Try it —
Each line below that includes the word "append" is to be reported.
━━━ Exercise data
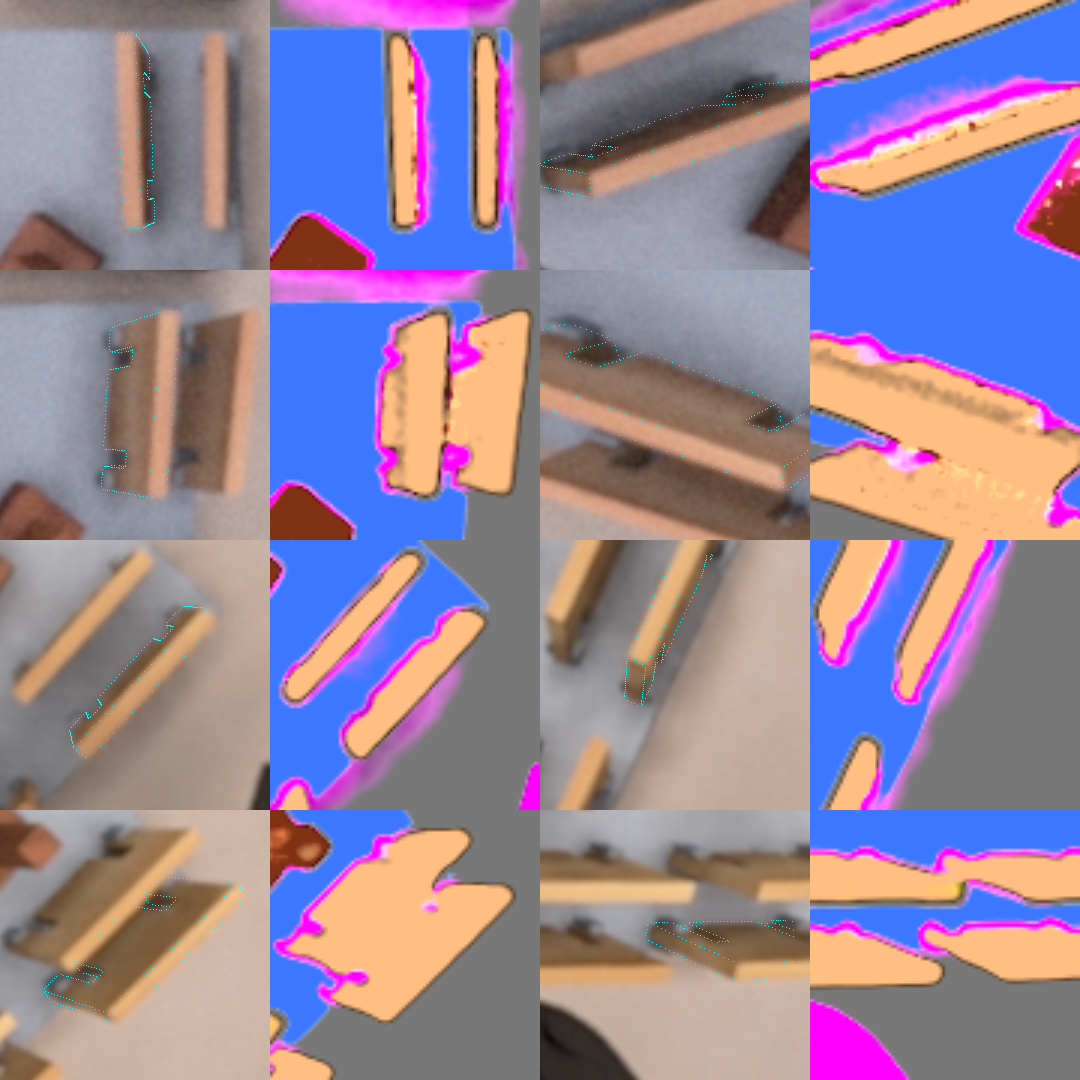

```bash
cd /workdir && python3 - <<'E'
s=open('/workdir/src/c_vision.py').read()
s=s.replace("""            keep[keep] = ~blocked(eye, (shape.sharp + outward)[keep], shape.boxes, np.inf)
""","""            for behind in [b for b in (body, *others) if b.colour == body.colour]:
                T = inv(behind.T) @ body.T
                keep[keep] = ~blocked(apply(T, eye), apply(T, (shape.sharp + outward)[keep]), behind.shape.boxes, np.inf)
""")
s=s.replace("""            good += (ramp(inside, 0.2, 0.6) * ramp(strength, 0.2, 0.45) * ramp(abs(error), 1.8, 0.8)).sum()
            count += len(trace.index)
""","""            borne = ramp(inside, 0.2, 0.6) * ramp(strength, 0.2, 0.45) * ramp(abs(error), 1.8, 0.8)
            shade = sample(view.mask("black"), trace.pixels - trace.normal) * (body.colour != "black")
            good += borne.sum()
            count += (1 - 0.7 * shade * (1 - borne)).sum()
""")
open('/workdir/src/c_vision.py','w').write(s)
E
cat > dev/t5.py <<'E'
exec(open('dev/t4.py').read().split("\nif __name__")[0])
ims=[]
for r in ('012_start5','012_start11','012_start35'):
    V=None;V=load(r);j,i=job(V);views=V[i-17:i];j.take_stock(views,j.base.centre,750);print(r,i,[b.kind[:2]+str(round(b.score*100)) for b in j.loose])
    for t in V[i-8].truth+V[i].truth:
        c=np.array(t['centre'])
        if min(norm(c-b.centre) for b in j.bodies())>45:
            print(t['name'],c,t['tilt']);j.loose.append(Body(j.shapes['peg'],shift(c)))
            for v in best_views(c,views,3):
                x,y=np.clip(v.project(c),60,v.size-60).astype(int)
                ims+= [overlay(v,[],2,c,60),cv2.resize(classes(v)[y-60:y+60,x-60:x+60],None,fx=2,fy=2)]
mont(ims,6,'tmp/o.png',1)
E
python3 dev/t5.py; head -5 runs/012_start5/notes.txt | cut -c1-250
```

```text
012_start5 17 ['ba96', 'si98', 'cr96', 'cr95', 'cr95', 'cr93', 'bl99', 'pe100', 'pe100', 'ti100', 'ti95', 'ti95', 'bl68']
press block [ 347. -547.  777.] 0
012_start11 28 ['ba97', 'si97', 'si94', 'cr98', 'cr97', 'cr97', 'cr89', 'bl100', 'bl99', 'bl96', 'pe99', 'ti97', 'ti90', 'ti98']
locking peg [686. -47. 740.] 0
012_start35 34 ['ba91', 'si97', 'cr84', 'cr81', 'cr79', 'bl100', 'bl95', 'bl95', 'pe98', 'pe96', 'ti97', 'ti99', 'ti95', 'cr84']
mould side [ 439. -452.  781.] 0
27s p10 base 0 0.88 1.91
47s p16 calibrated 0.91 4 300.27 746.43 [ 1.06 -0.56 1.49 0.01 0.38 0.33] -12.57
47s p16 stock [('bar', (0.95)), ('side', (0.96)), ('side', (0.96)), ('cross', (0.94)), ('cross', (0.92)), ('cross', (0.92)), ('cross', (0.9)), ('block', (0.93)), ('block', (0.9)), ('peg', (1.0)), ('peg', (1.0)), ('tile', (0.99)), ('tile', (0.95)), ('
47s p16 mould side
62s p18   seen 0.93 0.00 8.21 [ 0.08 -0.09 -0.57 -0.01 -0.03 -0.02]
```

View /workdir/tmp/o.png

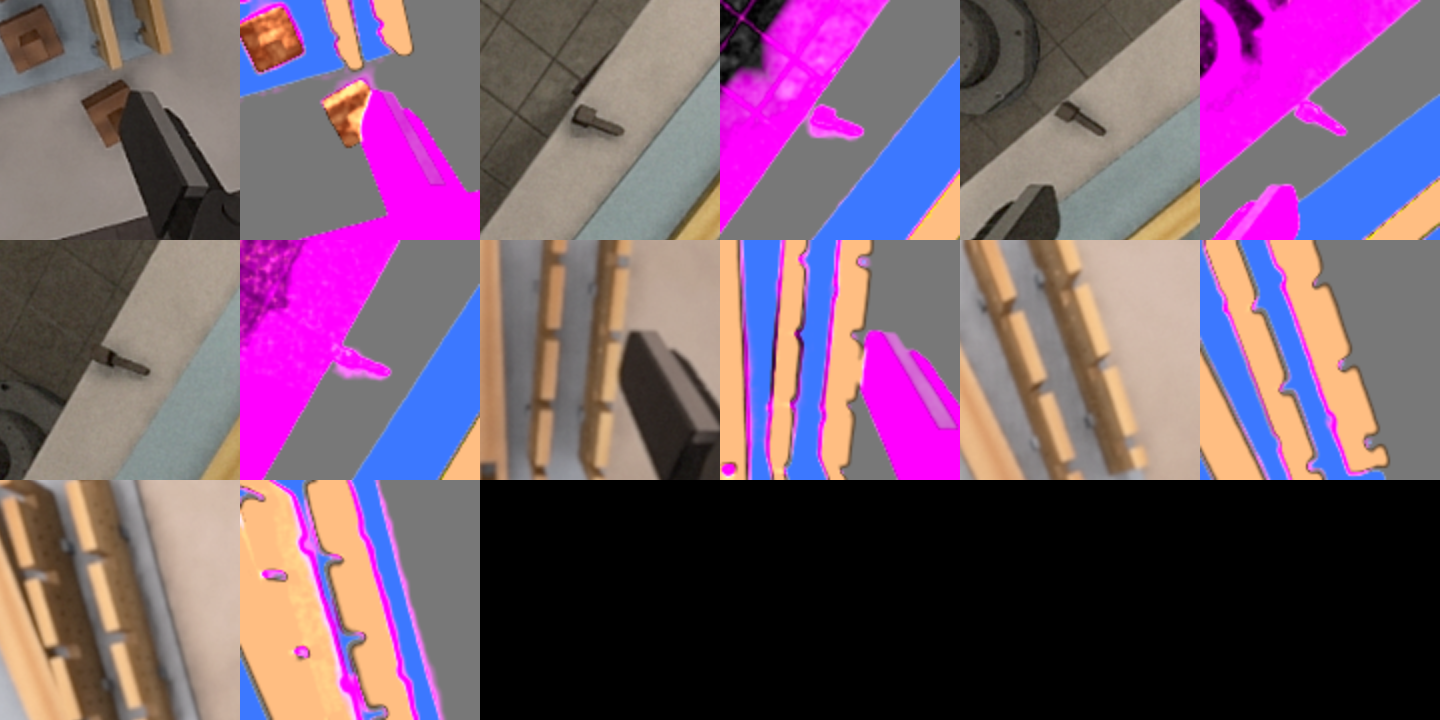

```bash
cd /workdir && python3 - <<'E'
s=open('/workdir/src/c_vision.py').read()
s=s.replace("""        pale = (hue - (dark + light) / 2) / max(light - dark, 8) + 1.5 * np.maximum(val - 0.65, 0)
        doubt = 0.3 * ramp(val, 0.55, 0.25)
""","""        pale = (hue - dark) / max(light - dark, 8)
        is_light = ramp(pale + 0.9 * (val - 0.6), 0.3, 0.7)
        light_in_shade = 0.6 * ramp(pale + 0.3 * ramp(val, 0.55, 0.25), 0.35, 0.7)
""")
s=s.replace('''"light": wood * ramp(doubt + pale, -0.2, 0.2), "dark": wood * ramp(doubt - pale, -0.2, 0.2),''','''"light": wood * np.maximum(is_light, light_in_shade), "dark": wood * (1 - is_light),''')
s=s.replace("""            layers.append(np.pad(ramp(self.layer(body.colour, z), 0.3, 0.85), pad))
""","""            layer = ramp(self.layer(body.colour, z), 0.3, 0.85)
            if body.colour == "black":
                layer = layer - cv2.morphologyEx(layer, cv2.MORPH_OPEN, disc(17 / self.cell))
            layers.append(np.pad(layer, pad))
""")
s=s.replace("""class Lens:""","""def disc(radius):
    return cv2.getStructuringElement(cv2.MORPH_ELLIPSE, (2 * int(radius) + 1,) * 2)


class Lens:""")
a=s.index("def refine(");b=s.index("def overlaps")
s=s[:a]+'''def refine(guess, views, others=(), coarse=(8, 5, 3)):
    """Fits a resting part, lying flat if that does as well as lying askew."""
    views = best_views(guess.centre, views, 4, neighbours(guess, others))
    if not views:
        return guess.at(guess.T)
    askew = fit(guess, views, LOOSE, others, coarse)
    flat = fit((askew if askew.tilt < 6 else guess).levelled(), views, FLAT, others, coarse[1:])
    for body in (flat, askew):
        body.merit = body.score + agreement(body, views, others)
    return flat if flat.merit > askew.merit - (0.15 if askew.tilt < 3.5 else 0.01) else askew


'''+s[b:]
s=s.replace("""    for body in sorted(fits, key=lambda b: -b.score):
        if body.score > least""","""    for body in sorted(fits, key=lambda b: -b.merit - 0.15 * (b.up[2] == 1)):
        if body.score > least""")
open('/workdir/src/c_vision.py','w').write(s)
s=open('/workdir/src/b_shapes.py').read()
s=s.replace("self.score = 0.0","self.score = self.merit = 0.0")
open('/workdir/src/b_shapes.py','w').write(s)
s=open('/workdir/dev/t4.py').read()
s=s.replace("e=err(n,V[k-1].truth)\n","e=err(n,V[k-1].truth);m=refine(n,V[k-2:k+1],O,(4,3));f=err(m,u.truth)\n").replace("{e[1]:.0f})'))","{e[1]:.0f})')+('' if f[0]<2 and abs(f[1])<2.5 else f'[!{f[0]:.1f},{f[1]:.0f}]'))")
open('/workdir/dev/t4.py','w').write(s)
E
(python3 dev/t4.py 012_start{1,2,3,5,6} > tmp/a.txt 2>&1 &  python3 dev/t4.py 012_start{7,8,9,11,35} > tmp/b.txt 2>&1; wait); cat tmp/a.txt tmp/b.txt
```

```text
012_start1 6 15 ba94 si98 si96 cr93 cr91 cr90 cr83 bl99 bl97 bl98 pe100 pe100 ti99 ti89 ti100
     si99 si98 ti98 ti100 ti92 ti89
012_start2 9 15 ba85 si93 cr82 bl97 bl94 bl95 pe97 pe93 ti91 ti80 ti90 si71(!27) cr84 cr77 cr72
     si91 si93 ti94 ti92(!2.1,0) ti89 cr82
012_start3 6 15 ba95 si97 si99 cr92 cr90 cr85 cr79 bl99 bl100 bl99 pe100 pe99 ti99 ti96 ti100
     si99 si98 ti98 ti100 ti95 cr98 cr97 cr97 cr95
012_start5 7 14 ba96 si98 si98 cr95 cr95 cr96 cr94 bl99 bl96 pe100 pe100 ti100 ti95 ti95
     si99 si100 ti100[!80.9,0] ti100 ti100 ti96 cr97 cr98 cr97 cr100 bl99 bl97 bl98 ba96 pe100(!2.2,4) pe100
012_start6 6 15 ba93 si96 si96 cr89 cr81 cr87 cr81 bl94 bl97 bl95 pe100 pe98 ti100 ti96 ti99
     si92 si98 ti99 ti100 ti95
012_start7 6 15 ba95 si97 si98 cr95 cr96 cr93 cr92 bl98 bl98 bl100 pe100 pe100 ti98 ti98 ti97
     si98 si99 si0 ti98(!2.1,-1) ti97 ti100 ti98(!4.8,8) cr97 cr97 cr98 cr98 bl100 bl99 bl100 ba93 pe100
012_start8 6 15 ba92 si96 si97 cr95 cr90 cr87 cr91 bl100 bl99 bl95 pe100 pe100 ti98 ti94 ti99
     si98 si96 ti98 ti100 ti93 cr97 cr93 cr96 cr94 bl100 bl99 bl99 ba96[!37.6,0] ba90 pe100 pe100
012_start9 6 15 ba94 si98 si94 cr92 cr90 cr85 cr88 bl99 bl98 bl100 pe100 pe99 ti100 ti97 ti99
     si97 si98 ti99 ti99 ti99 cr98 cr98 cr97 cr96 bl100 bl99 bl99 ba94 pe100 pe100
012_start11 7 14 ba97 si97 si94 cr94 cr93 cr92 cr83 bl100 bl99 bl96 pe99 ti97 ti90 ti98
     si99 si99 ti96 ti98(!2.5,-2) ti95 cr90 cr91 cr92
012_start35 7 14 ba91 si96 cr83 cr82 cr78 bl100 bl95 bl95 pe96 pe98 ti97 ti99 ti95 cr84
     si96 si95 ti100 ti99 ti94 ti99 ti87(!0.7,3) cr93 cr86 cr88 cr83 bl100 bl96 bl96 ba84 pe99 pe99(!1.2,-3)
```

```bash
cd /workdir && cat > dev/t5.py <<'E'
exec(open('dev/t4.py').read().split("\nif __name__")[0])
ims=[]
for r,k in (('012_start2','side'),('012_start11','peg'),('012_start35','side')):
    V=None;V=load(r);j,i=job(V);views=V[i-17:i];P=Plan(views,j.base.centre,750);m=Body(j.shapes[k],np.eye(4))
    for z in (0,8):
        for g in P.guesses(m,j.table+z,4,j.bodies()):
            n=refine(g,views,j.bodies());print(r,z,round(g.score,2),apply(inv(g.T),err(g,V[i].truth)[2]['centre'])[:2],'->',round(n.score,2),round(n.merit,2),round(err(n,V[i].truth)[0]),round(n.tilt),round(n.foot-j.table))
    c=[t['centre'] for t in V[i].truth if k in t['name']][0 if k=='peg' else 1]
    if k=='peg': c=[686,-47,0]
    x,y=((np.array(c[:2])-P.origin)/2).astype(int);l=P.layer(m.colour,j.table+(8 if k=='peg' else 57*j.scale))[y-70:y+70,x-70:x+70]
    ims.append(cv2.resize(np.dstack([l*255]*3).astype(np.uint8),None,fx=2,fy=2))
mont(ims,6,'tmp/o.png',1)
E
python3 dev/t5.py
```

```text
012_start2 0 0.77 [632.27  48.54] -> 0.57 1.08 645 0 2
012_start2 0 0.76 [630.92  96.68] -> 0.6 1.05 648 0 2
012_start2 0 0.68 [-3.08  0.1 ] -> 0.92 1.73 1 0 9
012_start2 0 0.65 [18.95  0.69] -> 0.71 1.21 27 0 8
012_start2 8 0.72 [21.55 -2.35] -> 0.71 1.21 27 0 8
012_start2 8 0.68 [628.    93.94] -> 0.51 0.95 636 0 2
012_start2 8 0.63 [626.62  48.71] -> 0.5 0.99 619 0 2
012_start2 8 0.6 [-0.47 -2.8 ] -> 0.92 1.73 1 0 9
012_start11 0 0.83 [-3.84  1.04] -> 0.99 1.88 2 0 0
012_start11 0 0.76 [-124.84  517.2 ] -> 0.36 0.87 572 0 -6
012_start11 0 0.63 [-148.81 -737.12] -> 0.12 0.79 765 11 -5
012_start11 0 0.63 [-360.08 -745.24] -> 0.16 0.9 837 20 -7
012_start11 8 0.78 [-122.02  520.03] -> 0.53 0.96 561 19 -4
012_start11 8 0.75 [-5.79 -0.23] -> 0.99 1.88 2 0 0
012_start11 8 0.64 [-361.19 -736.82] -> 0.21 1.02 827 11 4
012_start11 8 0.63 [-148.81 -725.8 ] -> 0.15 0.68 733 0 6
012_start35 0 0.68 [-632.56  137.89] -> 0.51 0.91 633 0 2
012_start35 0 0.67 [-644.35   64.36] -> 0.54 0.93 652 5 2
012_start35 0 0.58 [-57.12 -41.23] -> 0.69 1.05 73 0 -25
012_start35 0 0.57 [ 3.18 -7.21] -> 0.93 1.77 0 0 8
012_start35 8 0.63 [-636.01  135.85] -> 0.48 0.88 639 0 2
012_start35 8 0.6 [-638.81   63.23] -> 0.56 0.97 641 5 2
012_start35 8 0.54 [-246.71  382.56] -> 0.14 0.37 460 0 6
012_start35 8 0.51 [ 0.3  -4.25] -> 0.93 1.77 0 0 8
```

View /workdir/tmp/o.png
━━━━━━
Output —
            print(t['name'],c,t['tilt']);j.loose.append(Body(j.shapes['peg'],shift(c)))
s=s.replace("""            layers.append(np.pad(ramp(self.layer(body.colour, z), 0.3, 0.85), pad))
            layers.append(np.pad(layer, pad))
    ims.append(cv2.resize(np.dstack([l*255]*3).astype(np.uint8),None,fx=2,fy=2))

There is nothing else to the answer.